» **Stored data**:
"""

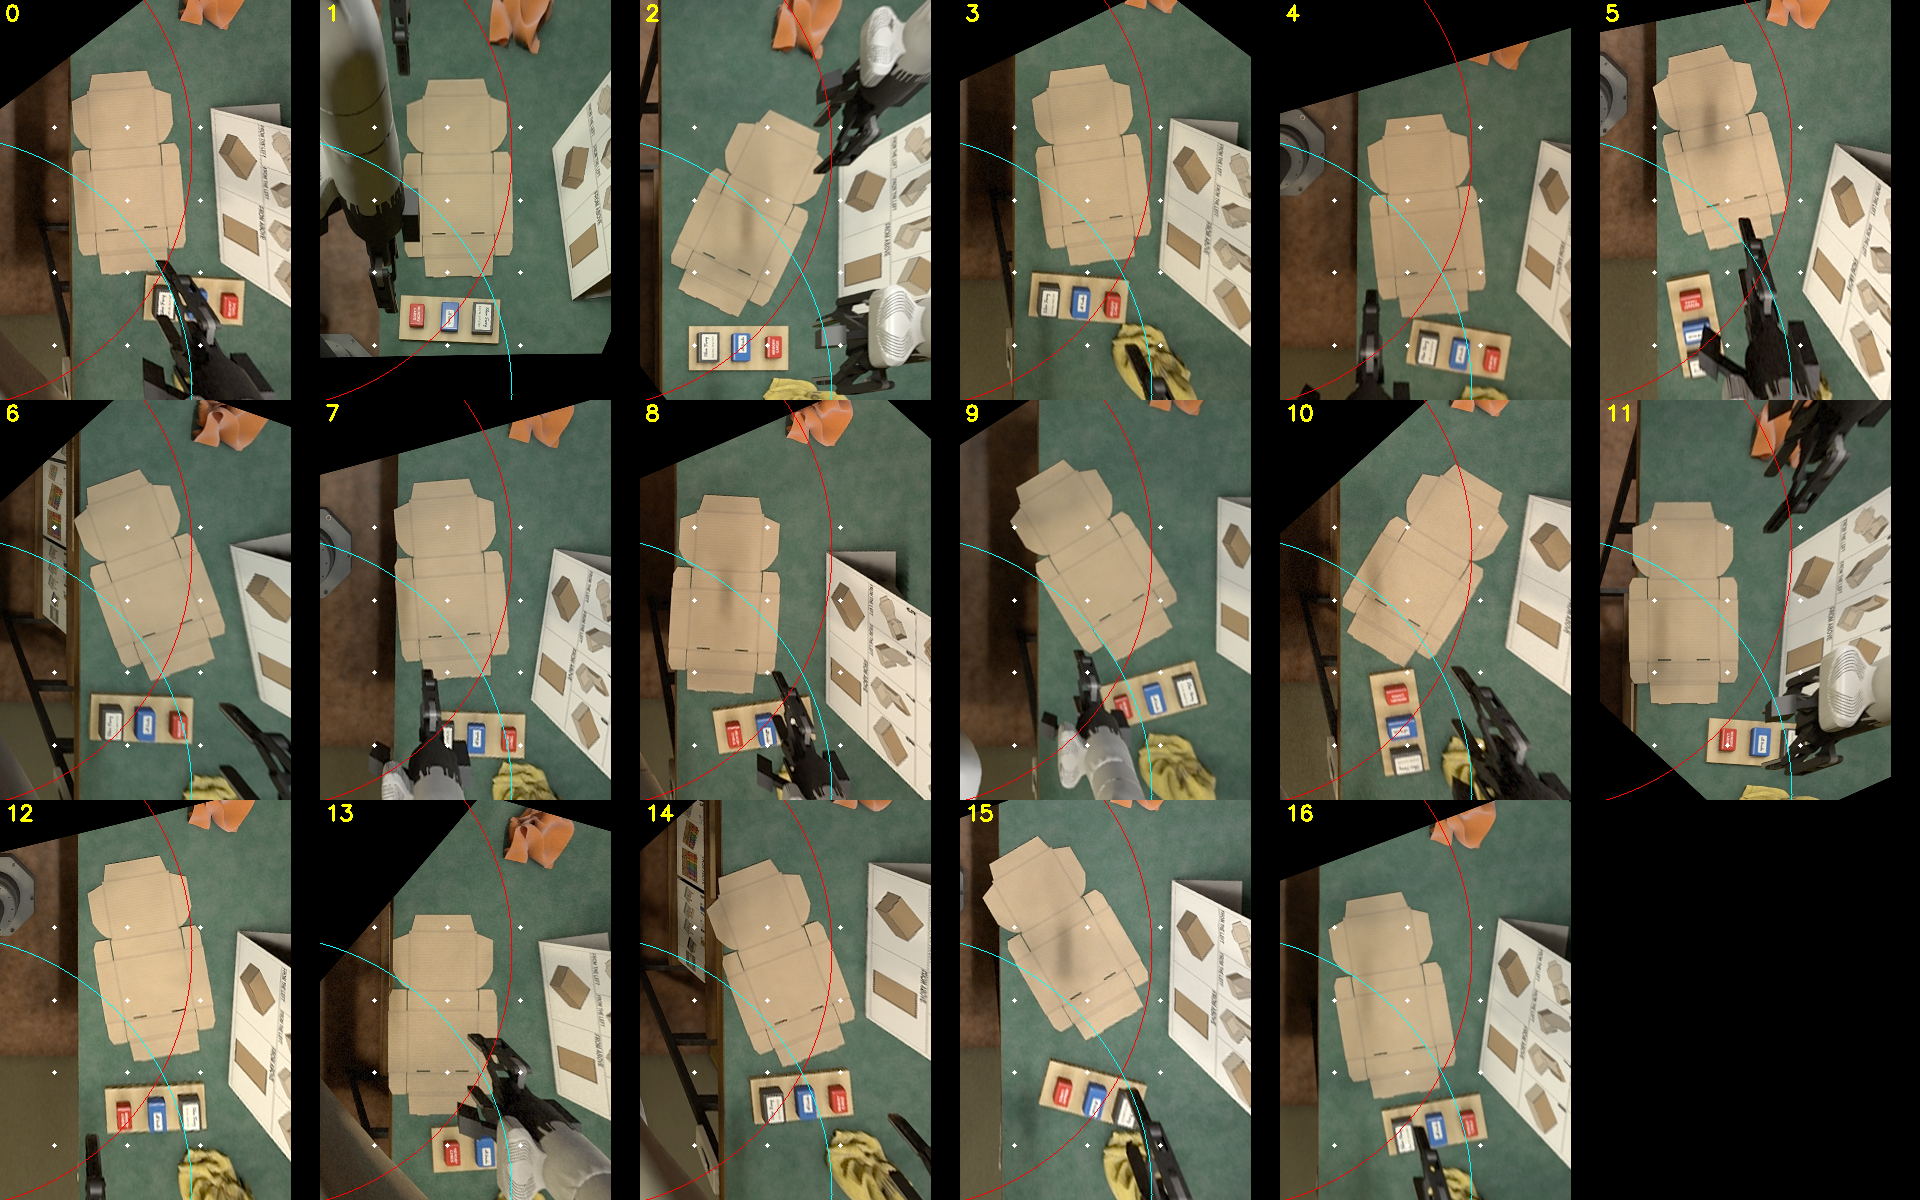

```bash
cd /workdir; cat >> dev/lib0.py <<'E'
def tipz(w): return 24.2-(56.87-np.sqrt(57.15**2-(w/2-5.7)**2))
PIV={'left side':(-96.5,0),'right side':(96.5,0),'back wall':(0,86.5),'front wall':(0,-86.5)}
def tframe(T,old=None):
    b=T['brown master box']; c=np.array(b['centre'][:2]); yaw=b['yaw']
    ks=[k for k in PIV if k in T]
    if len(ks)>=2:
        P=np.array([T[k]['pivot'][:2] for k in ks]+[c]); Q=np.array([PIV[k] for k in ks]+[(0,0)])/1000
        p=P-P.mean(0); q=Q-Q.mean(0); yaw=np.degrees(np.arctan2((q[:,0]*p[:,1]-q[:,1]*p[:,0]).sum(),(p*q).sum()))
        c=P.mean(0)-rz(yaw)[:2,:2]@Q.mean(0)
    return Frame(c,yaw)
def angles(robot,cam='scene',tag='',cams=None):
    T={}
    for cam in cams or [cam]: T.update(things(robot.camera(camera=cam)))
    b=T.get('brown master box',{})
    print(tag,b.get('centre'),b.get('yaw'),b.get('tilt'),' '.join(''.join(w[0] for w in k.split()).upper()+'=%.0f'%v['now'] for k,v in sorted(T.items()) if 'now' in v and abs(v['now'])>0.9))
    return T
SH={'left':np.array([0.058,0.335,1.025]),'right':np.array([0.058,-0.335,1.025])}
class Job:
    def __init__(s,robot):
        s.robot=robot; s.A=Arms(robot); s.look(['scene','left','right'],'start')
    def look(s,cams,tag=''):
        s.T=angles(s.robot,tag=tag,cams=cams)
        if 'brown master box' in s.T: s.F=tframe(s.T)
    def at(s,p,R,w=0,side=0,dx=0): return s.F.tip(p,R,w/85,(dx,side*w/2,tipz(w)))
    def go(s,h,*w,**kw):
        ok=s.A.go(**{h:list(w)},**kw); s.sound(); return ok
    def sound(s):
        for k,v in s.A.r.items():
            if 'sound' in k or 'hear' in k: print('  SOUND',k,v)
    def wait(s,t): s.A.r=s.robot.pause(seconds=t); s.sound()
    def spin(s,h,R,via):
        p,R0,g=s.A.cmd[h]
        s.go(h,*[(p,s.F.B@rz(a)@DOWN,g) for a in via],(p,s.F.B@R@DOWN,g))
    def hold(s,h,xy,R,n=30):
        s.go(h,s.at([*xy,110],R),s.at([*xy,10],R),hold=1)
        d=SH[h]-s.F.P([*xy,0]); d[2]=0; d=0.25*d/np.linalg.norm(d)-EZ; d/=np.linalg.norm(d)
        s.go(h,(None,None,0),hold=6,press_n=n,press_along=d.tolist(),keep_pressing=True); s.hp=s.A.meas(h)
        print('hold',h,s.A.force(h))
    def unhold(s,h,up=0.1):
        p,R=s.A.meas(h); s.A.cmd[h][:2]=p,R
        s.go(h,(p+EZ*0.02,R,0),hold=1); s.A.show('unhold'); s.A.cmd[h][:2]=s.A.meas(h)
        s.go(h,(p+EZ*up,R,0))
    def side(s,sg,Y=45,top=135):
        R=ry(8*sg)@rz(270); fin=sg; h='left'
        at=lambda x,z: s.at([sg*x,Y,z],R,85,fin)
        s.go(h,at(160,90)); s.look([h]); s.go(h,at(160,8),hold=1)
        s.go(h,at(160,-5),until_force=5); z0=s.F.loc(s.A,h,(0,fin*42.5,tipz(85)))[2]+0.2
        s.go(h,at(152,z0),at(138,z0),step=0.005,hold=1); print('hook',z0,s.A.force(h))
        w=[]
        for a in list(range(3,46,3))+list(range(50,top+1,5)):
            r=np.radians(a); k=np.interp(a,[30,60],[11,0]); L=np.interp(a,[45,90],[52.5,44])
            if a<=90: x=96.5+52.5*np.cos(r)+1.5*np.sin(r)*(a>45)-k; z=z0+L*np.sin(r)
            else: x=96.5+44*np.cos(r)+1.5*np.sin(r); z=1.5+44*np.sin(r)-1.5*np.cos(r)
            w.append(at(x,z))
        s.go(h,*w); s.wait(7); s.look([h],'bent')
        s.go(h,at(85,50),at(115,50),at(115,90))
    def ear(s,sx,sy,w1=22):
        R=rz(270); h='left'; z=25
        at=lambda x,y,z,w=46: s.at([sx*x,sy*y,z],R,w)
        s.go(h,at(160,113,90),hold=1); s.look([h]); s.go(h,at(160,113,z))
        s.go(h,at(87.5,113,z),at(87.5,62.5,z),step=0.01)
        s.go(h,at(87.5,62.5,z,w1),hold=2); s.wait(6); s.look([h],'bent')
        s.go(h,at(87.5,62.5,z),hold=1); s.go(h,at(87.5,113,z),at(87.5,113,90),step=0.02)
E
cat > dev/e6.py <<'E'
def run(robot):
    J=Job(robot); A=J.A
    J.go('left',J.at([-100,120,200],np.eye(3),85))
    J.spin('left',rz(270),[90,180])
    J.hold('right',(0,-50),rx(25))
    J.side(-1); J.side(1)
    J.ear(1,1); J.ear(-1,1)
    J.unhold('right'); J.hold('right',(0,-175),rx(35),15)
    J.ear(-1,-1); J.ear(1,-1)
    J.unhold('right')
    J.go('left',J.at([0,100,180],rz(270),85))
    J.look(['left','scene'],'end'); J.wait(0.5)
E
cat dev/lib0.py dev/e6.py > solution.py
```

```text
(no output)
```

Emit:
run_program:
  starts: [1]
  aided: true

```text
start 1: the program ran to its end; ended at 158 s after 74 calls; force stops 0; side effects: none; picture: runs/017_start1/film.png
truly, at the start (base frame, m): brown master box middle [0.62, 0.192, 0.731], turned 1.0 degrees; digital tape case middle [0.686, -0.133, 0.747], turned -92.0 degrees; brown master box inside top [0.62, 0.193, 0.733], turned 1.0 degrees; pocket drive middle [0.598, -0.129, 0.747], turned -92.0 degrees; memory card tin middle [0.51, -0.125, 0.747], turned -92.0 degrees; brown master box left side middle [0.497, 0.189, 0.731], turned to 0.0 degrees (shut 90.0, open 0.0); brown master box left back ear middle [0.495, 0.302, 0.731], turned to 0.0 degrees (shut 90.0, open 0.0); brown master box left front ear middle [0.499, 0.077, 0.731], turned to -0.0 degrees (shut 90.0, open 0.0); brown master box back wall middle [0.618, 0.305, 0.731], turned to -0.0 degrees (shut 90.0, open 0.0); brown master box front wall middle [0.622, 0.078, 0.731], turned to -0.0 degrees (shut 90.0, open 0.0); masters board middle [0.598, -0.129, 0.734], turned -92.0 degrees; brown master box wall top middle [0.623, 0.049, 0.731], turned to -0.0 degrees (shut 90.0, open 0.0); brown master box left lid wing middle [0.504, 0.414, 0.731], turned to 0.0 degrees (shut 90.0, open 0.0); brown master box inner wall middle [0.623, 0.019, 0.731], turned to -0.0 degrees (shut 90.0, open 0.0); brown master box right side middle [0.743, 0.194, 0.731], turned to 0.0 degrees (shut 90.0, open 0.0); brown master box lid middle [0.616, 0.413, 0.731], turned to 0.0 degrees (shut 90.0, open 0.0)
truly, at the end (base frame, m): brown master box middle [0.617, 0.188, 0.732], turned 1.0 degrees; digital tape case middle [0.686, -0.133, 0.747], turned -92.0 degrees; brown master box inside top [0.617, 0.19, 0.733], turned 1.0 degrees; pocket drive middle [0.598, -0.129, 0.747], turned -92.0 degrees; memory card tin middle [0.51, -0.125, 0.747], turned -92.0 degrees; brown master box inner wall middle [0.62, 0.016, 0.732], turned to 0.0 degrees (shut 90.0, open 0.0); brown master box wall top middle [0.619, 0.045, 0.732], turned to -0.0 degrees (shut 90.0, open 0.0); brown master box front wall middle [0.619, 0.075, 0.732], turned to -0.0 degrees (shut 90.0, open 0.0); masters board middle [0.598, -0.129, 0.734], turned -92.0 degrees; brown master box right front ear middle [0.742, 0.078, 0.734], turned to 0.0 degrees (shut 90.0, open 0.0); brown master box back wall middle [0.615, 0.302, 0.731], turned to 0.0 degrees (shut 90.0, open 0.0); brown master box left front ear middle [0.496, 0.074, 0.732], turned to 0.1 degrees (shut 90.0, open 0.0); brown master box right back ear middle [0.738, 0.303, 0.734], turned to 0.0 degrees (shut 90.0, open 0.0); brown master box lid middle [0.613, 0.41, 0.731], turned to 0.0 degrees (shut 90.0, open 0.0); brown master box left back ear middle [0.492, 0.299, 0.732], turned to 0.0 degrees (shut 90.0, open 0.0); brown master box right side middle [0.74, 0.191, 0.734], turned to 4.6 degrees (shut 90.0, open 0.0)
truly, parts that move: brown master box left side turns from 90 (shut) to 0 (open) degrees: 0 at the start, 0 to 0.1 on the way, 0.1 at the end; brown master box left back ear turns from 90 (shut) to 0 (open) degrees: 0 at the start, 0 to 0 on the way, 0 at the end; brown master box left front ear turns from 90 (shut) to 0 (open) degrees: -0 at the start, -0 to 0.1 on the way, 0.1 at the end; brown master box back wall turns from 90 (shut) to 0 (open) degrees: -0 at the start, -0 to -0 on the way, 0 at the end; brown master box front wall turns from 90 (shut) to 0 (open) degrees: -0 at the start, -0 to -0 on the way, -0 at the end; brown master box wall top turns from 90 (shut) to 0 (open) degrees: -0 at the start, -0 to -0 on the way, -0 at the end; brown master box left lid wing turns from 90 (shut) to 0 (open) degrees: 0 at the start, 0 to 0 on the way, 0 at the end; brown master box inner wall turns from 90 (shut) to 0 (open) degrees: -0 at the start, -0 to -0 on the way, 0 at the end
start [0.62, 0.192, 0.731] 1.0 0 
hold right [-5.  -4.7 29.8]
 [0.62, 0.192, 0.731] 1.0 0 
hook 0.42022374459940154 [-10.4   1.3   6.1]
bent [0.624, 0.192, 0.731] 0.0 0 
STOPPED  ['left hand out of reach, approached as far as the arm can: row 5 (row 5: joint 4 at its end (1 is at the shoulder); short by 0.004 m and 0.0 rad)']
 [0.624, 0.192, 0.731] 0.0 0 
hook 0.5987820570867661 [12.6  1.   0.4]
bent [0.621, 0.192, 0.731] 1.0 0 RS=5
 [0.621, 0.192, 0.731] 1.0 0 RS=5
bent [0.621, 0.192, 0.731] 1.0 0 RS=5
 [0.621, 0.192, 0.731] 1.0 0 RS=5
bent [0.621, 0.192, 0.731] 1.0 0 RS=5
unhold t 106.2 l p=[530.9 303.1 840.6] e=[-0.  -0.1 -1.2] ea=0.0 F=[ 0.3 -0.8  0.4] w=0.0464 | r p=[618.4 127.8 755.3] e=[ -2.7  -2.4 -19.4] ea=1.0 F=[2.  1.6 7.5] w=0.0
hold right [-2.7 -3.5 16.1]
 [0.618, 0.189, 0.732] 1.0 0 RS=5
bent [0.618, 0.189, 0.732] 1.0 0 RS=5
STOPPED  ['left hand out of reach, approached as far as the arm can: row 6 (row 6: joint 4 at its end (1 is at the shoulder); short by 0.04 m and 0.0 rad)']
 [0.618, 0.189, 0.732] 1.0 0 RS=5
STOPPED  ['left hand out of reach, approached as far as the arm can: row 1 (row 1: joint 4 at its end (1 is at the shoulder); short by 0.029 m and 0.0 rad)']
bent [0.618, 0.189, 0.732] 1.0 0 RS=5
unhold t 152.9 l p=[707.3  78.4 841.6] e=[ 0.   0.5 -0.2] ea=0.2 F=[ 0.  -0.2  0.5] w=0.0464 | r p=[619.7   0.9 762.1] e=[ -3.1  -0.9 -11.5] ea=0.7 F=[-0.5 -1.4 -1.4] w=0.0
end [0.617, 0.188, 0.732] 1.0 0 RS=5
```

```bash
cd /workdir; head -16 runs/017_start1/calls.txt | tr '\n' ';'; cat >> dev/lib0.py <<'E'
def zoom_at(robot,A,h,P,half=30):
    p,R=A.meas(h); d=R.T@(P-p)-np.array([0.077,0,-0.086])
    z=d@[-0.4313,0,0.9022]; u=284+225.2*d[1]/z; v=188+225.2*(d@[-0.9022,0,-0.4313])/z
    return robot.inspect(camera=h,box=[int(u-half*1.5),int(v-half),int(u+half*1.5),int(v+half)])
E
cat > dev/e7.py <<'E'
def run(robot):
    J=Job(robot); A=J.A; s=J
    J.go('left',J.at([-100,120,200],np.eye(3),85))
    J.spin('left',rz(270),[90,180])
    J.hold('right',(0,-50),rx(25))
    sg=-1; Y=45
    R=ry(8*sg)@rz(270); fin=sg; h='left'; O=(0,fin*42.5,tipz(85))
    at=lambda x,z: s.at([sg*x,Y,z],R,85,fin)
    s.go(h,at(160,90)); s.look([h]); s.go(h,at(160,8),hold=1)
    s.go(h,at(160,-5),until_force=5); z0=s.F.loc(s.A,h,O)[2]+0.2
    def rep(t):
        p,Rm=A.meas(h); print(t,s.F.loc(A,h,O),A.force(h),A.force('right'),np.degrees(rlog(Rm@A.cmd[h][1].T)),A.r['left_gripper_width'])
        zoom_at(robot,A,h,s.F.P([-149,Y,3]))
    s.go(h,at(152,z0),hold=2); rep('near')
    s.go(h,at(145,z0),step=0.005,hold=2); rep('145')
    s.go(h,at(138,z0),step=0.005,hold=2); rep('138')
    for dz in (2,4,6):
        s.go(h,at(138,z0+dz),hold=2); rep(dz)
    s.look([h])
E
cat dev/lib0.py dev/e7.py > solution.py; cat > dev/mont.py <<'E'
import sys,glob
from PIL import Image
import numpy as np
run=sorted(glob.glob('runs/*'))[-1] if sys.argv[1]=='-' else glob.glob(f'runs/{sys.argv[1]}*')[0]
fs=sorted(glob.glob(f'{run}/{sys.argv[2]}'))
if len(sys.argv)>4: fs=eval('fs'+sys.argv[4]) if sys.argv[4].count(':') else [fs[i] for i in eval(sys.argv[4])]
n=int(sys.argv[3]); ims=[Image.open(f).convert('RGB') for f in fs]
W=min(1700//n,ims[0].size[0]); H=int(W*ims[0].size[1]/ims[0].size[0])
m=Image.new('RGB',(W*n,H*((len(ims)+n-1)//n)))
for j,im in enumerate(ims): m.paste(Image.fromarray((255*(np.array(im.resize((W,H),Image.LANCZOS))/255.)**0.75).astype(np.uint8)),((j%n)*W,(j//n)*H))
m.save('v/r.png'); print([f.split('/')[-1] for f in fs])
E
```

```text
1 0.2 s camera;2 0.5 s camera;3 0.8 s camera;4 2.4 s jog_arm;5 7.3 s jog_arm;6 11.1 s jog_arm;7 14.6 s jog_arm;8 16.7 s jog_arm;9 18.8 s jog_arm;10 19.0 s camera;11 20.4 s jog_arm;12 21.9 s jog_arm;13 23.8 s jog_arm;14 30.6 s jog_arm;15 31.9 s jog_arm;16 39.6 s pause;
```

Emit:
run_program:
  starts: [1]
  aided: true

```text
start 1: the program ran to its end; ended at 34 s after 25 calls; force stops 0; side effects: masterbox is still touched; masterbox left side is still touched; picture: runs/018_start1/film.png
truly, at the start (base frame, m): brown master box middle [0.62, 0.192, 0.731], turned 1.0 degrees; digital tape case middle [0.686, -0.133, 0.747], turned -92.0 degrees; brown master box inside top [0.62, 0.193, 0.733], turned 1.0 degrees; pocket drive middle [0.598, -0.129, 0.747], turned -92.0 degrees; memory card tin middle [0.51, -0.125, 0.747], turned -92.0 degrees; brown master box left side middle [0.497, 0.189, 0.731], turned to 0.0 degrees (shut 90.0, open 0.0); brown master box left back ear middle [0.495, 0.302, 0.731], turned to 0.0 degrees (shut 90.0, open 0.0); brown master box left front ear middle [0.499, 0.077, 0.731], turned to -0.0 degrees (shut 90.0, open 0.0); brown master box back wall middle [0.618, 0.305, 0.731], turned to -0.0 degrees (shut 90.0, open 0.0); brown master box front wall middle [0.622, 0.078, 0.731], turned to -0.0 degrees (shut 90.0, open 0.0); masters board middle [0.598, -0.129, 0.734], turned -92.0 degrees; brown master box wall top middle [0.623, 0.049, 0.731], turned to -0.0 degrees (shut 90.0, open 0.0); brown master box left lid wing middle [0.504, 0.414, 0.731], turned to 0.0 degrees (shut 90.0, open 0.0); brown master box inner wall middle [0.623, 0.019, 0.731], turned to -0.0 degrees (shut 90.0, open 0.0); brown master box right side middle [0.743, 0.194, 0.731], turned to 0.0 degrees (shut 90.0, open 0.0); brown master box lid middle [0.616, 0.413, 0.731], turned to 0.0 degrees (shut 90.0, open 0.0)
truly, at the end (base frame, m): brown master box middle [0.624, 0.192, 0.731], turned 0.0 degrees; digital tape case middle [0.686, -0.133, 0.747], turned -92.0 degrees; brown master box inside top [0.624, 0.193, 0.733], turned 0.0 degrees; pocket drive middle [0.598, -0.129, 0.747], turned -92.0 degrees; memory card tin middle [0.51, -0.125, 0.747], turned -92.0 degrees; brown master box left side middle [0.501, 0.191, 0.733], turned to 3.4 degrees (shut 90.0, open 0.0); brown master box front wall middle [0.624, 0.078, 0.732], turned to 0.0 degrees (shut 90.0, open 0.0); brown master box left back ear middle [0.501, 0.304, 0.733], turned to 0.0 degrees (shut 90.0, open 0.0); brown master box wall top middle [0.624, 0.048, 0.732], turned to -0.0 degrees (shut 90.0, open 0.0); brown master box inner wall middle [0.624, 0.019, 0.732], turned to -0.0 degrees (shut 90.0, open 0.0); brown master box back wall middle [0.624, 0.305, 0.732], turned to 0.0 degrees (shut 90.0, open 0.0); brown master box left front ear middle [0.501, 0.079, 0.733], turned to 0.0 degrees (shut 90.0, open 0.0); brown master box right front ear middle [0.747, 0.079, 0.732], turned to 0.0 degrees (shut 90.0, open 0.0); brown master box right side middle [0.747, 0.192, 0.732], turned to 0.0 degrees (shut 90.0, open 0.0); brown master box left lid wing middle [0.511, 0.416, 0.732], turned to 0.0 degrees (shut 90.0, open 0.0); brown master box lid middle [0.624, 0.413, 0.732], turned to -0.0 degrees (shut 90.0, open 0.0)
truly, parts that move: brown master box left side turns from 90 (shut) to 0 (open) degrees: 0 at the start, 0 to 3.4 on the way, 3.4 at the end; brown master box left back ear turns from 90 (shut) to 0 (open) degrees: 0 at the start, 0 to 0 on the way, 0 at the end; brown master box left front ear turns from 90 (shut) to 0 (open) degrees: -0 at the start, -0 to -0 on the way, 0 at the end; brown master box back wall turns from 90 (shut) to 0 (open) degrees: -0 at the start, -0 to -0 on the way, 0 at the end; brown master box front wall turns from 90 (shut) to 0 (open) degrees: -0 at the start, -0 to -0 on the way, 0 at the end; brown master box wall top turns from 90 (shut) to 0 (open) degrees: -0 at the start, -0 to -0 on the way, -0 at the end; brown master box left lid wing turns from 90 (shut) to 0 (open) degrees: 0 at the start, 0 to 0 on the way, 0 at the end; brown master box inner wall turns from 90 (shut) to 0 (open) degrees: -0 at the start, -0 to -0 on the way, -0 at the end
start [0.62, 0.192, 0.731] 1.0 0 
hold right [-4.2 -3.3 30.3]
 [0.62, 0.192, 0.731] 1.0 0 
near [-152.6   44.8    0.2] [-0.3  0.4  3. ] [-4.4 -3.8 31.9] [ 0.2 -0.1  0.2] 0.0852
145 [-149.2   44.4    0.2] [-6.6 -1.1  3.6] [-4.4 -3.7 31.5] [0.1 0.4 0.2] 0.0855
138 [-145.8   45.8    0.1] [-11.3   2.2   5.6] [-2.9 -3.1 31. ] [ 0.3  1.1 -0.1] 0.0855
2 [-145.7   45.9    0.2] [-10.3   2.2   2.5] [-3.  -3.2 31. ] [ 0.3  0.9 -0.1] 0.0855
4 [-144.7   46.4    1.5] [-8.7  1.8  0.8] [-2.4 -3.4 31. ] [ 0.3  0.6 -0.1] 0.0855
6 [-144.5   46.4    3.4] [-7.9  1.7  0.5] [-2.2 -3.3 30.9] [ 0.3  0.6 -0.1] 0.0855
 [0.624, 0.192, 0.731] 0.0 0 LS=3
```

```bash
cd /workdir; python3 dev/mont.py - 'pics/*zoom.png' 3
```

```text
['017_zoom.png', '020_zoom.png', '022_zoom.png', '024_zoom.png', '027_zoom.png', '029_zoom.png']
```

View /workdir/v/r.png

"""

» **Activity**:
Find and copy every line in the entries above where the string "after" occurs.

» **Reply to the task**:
start 1: the program ran to its end; ended at 158 s after 74 calls; force stops 0; side effects: none; picture: runs/017_start1/film.png
start 1: the program ran to its end; ended at 34 s after 25 calls; force stops 0; side effects: masterbox is still touched; masterbox left side is still touched; picture: runs/018_start1/film.png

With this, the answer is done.